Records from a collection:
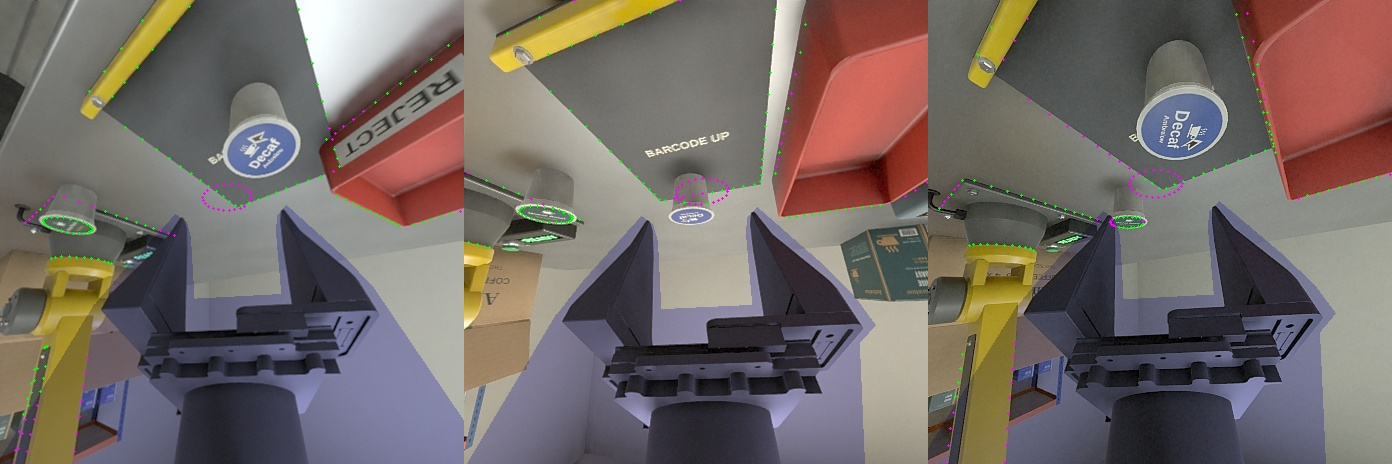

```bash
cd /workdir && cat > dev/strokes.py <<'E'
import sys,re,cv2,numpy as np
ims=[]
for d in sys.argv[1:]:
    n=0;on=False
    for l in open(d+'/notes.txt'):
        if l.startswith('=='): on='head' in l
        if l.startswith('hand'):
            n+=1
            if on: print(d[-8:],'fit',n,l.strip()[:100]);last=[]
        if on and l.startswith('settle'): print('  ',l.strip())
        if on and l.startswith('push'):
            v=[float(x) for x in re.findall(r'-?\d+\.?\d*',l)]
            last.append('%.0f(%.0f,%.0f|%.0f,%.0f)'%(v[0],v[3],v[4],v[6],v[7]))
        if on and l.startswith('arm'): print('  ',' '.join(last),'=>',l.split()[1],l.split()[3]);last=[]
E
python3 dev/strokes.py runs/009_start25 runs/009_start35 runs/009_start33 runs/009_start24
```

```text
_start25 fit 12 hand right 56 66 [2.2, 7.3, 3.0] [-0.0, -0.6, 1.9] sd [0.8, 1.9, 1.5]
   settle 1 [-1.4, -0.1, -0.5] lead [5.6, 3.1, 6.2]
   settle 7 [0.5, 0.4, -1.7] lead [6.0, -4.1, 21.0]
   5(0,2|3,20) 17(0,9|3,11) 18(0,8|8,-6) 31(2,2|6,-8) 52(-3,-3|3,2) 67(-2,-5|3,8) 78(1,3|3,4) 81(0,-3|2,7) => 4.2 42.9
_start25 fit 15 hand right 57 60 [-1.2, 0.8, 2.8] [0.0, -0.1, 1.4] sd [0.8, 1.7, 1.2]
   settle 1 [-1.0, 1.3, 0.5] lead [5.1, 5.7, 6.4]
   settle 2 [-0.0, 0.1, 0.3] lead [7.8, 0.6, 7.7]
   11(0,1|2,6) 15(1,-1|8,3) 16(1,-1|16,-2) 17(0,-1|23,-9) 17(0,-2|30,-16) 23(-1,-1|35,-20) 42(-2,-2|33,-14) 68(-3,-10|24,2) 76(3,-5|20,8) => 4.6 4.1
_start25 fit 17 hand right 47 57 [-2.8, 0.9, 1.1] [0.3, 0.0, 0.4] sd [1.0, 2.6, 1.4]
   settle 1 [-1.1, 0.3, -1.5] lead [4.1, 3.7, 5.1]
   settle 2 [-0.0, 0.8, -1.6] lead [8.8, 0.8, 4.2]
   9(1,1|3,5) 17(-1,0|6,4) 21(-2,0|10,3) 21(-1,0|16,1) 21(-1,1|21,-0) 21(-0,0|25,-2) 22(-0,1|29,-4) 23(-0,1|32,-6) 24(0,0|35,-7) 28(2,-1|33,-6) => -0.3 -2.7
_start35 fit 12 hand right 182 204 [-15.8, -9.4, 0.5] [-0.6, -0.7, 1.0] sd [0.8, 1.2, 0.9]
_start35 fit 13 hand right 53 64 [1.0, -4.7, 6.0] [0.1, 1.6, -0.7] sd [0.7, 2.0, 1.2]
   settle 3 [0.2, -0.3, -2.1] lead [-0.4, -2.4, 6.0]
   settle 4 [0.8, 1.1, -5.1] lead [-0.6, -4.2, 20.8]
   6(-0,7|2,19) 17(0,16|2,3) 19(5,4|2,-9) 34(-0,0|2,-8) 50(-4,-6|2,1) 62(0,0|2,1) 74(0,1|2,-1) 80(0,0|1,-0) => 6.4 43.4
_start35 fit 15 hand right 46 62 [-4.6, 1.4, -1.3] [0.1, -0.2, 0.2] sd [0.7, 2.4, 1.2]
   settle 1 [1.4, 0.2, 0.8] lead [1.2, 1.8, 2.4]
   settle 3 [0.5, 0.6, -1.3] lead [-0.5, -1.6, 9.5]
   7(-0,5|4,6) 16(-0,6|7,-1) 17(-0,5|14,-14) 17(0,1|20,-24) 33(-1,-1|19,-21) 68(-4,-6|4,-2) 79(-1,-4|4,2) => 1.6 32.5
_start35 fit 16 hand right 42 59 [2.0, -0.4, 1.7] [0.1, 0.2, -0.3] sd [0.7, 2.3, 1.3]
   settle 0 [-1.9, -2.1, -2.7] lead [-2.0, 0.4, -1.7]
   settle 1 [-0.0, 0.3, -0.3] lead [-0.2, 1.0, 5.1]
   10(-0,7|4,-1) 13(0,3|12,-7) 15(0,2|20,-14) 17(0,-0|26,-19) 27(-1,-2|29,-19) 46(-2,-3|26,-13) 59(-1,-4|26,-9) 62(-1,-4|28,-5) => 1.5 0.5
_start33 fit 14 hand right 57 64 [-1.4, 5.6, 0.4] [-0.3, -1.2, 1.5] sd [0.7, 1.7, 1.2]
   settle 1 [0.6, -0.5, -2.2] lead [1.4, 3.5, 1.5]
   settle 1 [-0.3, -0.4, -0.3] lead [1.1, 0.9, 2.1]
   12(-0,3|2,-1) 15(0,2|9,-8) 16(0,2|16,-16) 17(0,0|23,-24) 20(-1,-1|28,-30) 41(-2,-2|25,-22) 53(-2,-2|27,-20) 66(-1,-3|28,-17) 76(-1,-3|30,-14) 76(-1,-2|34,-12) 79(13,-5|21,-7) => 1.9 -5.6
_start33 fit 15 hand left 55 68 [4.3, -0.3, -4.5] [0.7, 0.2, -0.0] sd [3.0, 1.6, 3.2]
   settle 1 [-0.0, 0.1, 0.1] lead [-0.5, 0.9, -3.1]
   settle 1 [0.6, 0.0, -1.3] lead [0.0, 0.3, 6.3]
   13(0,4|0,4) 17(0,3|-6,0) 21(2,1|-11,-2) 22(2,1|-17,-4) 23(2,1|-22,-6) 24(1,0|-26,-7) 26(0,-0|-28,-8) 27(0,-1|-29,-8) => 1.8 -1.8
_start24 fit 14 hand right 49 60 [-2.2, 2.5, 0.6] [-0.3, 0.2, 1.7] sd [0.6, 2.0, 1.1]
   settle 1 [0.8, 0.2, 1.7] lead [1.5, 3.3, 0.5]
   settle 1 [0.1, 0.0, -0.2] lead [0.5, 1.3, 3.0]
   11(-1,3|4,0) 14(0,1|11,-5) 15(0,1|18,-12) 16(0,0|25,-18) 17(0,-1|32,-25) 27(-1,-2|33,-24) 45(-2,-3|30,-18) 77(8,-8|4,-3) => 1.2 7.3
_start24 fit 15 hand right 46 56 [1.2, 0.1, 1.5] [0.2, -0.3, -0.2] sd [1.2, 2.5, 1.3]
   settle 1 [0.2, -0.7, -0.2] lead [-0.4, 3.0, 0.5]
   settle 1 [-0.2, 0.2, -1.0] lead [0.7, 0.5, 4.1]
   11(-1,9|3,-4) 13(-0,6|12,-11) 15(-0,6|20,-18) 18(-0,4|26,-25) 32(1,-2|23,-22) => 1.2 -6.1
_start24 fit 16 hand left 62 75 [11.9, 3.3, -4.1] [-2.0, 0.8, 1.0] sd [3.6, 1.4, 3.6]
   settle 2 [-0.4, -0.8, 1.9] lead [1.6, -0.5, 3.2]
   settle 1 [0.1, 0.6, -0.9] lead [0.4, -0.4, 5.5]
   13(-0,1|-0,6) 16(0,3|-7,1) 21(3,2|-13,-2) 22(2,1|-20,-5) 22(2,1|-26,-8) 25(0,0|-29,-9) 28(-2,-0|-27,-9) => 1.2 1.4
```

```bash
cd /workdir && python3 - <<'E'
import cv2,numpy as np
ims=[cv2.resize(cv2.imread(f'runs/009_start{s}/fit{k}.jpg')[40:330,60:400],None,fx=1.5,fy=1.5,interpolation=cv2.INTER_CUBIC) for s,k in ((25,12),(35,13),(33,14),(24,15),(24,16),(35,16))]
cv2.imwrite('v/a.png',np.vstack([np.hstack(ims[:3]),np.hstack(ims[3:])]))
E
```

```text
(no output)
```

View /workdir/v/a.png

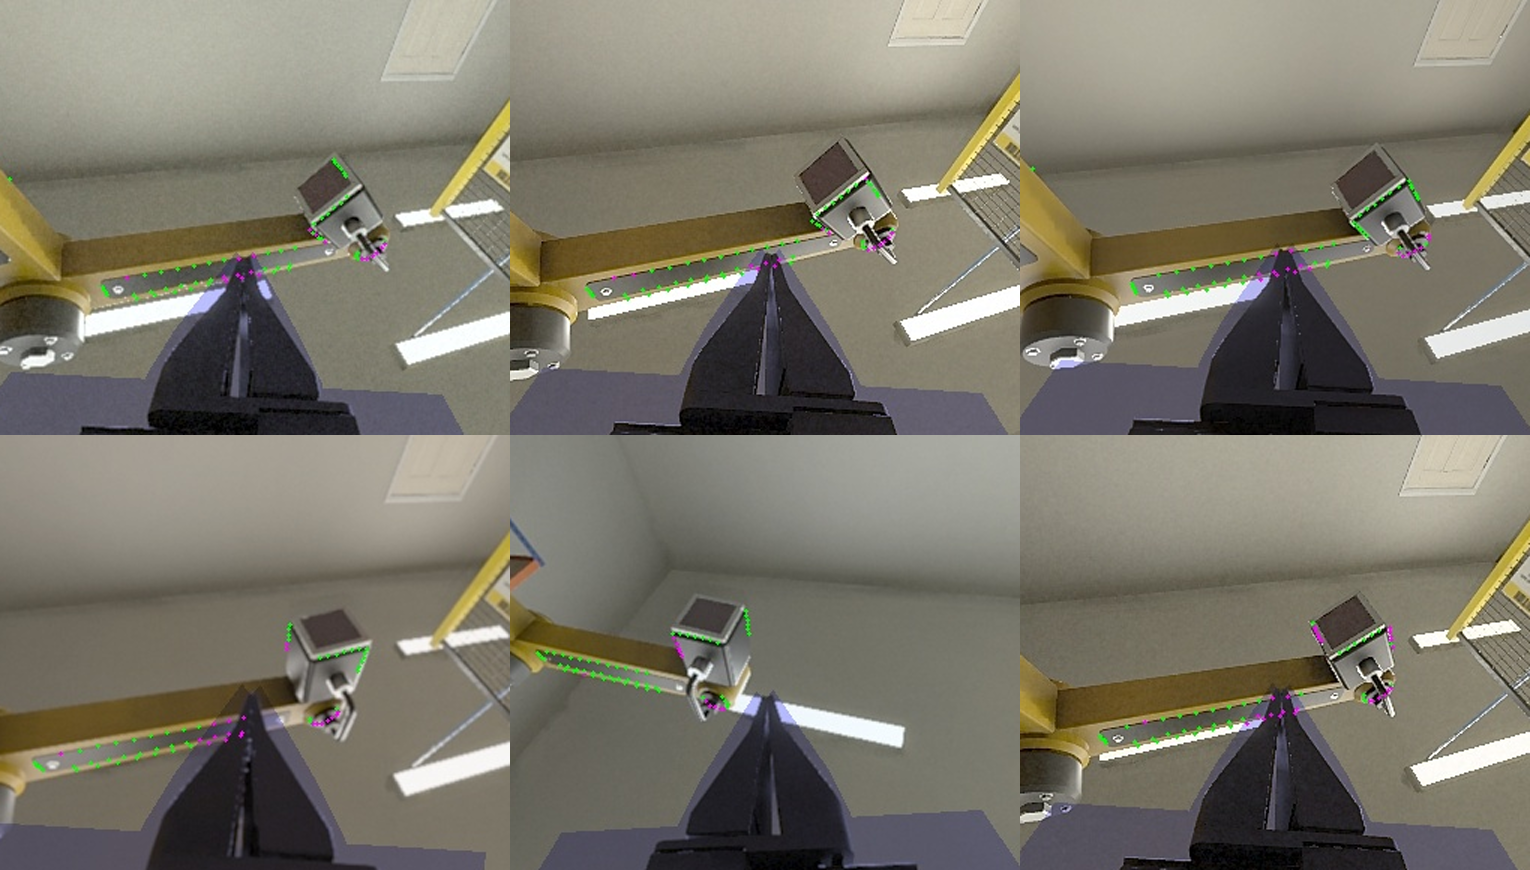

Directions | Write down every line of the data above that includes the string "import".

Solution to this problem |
import sys,re,cv2,numpy as np
import cv2,numpy as np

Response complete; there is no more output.